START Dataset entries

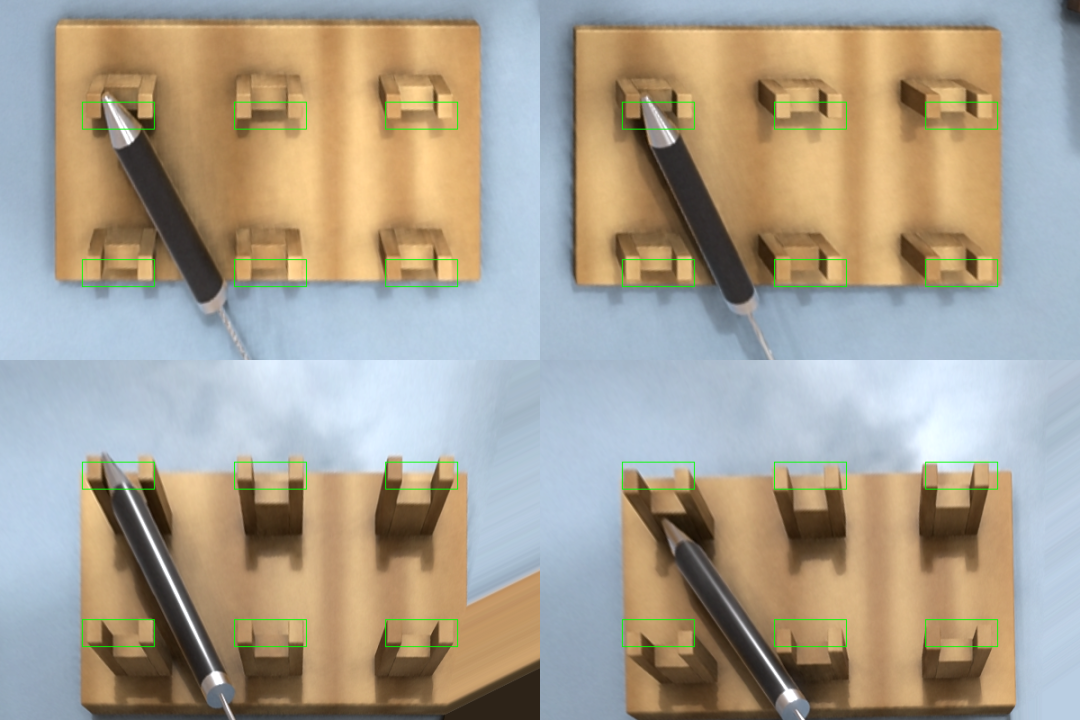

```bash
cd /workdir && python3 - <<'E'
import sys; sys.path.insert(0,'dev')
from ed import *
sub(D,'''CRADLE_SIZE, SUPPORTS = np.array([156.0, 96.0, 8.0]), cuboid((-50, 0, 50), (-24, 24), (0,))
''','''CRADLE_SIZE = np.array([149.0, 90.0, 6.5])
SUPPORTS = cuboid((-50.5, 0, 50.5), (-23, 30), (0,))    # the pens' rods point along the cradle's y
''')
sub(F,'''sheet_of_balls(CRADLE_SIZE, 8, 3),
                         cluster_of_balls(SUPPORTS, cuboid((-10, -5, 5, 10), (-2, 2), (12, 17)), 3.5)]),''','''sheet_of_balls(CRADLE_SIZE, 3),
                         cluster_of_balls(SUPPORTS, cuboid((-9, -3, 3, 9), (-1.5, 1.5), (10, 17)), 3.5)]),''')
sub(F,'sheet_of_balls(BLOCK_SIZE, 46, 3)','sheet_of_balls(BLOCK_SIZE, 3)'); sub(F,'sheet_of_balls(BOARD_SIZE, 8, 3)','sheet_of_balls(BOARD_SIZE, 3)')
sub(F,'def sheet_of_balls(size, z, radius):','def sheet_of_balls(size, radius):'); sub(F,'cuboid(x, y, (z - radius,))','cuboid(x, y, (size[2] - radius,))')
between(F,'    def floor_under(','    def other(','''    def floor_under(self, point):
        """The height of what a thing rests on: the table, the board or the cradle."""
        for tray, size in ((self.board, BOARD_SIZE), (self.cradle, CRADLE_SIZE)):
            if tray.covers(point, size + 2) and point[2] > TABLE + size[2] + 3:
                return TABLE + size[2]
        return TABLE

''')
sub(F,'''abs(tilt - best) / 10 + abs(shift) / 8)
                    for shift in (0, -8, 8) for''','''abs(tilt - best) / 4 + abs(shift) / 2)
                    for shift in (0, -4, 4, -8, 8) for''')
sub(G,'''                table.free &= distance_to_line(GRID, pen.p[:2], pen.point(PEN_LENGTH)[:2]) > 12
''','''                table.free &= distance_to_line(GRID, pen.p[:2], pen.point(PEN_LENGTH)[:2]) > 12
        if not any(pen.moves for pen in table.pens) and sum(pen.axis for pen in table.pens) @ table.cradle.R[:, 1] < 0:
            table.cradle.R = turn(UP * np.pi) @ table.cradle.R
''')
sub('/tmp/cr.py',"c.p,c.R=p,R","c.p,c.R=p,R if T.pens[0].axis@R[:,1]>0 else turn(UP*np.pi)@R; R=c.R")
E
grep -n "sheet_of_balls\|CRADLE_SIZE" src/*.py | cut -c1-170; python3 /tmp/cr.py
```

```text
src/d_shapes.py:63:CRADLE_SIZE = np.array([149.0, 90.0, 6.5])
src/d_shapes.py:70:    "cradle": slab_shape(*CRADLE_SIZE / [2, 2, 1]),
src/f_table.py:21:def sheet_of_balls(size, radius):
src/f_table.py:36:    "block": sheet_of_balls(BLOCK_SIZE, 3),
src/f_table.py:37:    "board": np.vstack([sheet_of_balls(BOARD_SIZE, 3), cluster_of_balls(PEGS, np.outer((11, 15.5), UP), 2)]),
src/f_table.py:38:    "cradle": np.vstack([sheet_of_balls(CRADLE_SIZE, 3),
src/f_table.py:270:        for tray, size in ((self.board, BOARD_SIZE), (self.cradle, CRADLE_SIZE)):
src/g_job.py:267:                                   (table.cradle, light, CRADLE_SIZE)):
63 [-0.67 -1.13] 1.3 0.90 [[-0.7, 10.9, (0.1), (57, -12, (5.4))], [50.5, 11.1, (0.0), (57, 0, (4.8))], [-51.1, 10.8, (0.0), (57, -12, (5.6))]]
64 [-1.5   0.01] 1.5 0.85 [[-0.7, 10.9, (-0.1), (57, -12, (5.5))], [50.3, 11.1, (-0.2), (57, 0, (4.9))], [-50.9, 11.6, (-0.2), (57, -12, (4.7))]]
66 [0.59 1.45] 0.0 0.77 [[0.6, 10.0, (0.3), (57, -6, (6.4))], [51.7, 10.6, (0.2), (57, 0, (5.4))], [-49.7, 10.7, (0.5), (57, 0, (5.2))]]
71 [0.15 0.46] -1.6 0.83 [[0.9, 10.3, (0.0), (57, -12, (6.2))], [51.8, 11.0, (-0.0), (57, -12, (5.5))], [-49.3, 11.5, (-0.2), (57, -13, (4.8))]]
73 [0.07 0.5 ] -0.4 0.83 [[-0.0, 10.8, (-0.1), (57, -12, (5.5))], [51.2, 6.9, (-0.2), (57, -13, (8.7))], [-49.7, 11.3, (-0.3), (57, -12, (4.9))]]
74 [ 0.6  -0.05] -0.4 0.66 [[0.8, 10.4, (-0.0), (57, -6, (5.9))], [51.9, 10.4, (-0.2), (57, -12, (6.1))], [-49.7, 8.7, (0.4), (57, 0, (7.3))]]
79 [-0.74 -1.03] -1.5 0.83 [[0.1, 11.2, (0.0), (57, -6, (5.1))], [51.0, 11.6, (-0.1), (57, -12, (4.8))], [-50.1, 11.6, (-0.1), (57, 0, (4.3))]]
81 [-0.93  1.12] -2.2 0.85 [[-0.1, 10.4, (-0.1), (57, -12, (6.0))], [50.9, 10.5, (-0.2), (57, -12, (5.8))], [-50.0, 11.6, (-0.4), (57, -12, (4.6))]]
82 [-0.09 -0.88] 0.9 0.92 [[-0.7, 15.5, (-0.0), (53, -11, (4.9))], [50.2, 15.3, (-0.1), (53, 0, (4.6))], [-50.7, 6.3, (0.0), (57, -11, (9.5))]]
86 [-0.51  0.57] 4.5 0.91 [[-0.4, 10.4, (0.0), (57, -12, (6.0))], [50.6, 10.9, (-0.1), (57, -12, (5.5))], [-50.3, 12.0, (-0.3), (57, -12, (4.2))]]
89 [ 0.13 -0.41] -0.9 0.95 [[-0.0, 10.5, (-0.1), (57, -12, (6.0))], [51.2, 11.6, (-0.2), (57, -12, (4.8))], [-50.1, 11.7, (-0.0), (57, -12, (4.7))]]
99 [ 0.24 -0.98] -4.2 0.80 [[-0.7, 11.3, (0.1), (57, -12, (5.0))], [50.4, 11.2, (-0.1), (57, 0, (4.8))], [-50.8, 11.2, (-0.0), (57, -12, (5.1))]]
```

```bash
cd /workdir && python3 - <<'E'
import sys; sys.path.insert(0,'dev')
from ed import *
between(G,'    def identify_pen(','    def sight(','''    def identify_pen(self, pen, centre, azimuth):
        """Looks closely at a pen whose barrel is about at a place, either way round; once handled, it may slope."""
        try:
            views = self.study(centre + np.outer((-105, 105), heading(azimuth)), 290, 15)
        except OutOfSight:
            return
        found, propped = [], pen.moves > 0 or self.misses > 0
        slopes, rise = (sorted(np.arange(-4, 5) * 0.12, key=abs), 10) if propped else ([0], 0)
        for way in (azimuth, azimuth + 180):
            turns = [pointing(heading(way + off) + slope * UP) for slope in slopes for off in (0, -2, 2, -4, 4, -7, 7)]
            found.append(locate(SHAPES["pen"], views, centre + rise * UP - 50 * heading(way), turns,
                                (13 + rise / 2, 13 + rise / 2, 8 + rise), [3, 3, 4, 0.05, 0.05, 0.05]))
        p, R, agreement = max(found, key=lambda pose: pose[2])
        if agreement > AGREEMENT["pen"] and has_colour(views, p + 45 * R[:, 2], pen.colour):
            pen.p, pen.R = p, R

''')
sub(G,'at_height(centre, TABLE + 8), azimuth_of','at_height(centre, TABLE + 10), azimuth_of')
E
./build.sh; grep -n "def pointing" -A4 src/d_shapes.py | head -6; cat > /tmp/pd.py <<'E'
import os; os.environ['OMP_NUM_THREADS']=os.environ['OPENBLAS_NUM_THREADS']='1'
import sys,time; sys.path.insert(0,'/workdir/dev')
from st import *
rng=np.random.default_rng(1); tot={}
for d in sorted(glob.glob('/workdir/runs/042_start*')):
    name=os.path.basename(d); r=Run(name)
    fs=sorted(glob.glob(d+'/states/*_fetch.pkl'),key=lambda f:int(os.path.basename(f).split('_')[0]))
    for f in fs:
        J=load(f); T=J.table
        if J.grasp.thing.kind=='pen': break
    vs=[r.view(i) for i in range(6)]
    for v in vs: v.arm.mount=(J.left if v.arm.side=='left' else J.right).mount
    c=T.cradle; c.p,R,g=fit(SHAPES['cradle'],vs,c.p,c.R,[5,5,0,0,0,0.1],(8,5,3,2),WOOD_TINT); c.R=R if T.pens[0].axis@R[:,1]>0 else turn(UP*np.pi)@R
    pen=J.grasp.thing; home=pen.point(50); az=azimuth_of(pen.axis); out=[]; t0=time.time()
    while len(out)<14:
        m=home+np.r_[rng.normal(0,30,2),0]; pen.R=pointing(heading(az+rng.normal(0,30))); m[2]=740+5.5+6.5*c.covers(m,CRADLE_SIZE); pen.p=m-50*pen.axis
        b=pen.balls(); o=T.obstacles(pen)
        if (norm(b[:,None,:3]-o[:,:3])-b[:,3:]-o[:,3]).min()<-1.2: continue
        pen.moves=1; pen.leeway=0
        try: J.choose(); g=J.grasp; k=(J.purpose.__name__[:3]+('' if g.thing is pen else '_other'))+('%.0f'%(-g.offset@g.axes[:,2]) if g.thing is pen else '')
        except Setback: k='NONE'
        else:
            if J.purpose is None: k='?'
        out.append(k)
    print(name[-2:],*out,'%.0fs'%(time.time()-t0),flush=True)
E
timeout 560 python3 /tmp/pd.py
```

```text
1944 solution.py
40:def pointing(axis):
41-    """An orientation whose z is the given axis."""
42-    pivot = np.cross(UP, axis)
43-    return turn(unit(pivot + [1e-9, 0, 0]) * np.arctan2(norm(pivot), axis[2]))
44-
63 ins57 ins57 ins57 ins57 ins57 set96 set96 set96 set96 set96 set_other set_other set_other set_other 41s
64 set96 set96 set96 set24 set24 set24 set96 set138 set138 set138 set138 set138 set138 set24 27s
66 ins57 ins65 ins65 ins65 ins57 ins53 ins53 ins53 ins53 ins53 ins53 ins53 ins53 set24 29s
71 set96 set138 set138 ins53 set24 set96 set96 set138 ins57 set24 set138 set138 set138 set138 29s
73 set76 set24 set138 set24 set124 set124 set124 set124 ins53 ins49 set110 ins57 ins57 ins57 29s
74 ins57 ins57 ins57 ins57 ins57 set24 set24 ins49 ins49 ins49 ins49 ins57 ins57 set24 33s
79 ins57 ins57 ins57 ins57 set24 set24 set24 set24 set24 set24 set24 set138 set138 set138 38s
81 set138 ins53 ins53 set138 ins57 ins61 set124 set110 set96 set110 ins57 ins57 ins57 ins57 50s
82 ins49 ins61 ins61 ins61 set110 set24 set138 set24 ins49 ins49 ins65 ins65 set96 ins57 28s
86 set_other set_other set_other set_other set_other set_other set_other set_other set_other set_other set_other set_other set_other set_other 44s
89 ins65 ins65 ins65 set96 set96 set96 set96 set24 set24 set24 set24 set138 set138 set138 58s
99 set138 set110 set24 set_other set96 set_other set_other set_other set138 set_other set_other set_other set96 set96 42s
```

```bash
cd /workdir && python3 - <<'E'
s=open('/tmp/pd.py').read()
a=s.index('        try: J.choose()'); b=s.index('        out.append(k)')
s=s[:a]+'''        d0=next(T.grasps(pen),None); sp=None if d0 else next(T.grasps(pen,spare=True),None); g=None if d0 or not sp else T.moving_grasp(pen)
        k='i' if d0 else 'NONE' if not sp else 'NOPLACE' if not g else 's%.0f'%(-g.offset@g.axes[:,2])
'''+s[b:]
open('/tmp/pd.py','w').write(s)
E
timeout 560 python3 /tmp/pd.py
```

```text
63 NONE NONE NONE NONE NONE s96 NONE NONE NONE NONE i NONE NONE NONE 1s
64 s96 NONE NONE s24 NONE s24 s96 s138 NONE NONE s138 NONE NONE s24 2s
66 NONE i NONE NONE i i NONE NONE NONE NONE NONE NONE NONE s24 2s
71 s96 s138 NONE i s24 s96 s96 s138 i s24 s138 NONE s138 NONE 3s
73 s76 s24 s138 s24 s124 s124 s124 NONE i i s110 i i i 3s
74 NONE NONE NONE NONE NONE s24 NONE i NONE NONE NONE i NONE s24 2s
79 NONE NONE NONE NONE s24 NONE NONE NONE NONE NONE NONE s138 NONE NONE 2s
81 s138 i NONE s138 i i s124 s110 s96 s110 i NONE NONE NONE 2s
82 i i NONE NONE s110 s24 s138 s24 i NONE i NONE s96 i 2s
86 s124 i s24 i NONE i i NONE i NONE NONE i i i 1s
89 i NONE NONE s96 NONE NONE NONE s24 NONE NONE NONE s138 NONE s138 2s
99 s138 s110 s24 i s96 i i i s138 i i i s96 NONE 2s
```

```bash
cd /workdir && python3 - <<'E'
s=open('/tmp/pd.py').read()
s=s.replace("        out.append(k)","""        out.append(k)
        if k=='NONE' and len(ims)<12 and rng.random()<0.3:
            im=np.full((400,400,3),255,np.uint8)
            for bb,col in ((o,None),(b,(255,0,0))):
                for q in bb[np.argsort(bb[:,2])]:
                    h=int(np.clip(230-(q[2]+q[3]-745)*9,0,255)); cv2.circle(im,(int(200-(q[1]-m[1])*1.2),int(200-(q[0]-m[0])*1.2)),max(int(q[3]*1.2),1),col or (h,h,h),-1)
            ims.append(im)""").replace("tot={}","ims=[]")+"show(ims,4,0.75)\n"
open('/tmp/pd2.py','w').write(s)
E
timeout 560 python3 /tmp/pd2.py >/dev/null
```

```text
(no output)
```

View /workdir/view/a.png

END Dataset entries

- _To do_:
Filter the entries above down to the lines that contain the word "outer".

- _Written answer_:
src/f_table.py:37:    "board": np.vstack([sheet_of_balls(BOARD_SIZE, 3), cluster_of_balls(PEGS, np.outer((11, 15.5), UP), 2)]),
            views = self.study(centre + np.outer((-105, 105), heading(azimuth)), 290, 15)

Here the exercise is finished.